Sims 2... and Lock Out
The Sims 2
Ok, so my blogging went to pot because the Sims 2 came out and I am totally addicted. Not really surprizing...I knew it would happen. However, I am a bit more addicted than I'd like to admit... just like with the original I am becoming caught up in the simulated lives of people I create. I haven't killed any of them off yet, but I've had a great deal of fun with the growing up process! :-D
Lock Out
Oh, now to the second part. Amanda and I took a walk tonight and ended up getting locked out of the house. It was really quite amusing and we ended up over at Alan's house talking to his Dad. Alan (the older) was very cool about the whole thing, I knew he would be. He's an amazing individual really. I've always had a great deal of admiration for him. Anyway, he played some of his compositions for us and we had a great time of being locked out. Then I came home and called Alan (the younger) and it was one of those conversations where I felt like I was a total bitch because I had said something that lead him to believe something that got him into some financial trouble. This of course being piled on top of car failure, computer issues, job issues, and of course the good old fashioned school issues. At the end of the conversation I felt like Alan was basically telling me that I don't really give him the support he needs because I'm too far away and there is nothing I can do to help him anyway. This of course made me feel pretty much like shit, nobody wants to be told that they suck at doing the only thing they thought they were any good at.
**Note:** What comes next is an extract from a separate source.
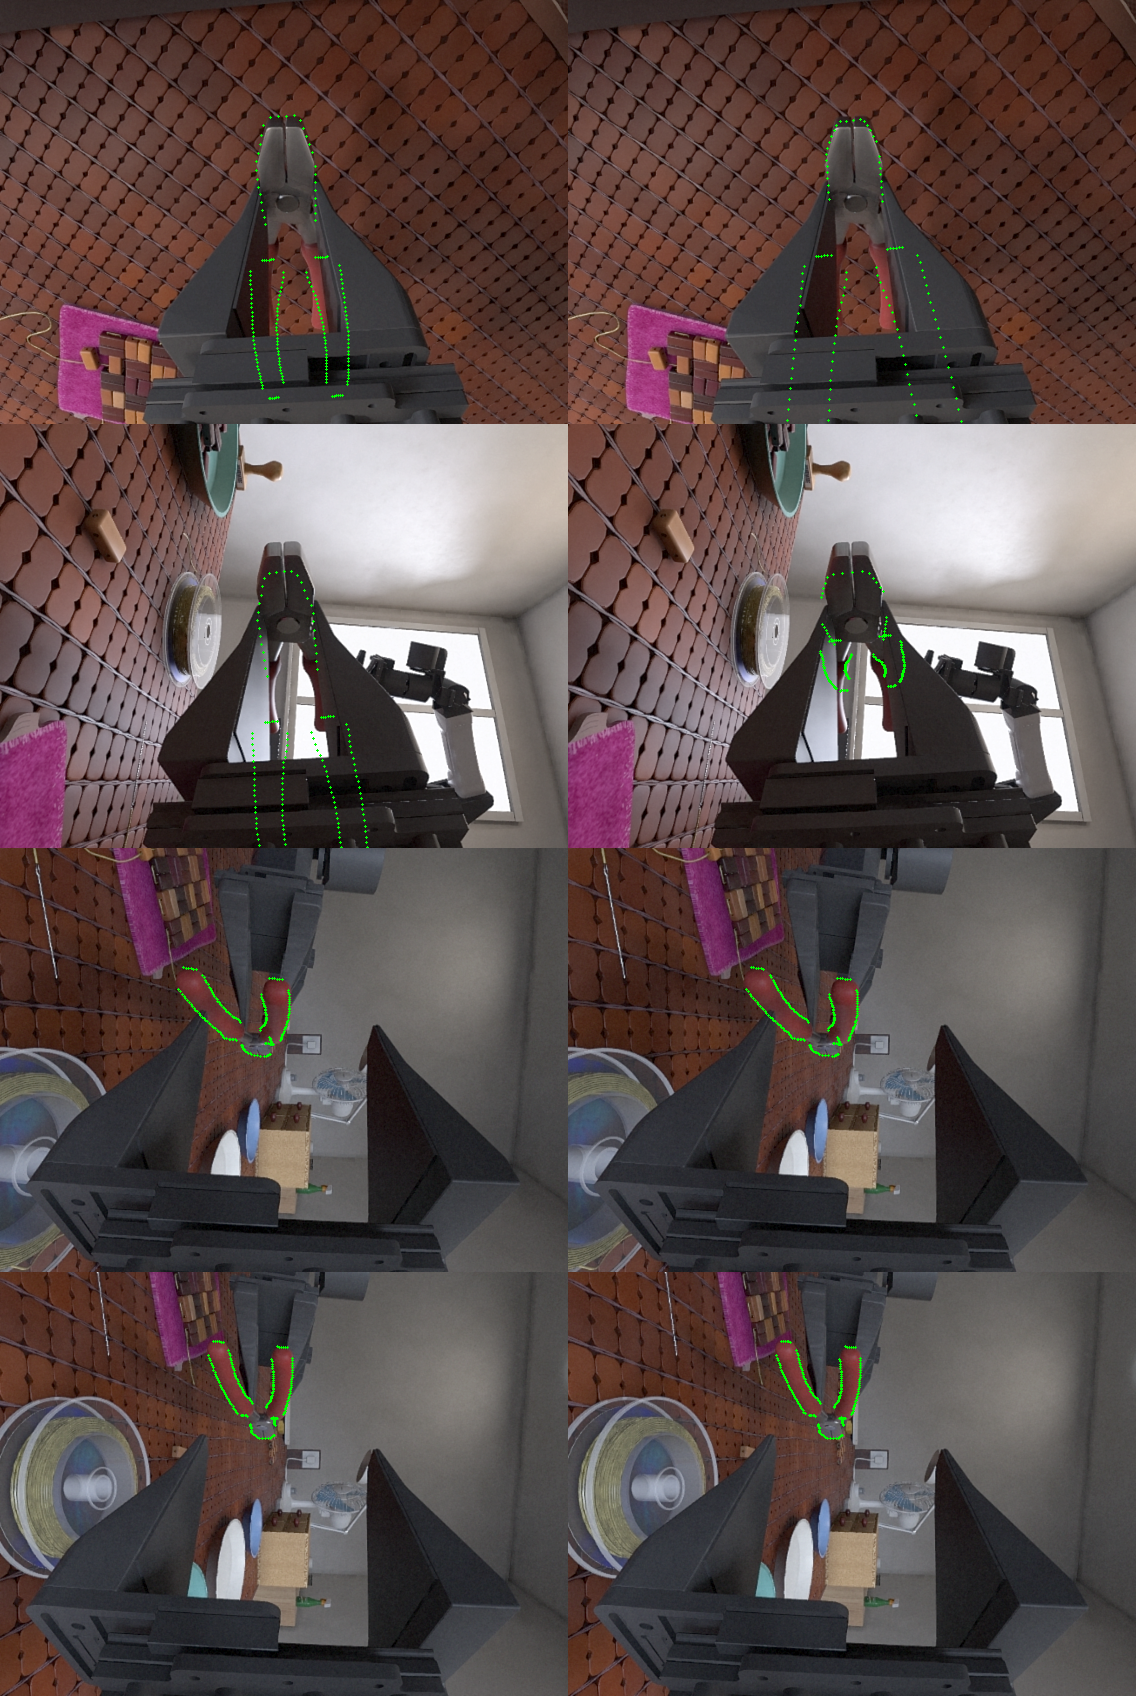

So, yeah...I'm doing something about that. Hopefully it will be helpful rather than being just another motion that screws things up. Heck, I don't know. Maybe I really am a failure at supporting people. I never seem to do that great of a job anyway. If I get myself involved I usually screw things up. Bleah, that sounded whiny and I didn't really mean it to. I guess I just took it a little personally. Then again, if I told Alan that he sucked at being supportive I'm not sure how he would react either. I guess I'm being hyper-sensitive about it. That's nothing new. I'm hyper sensitive about everything :-P... Ok, rant over.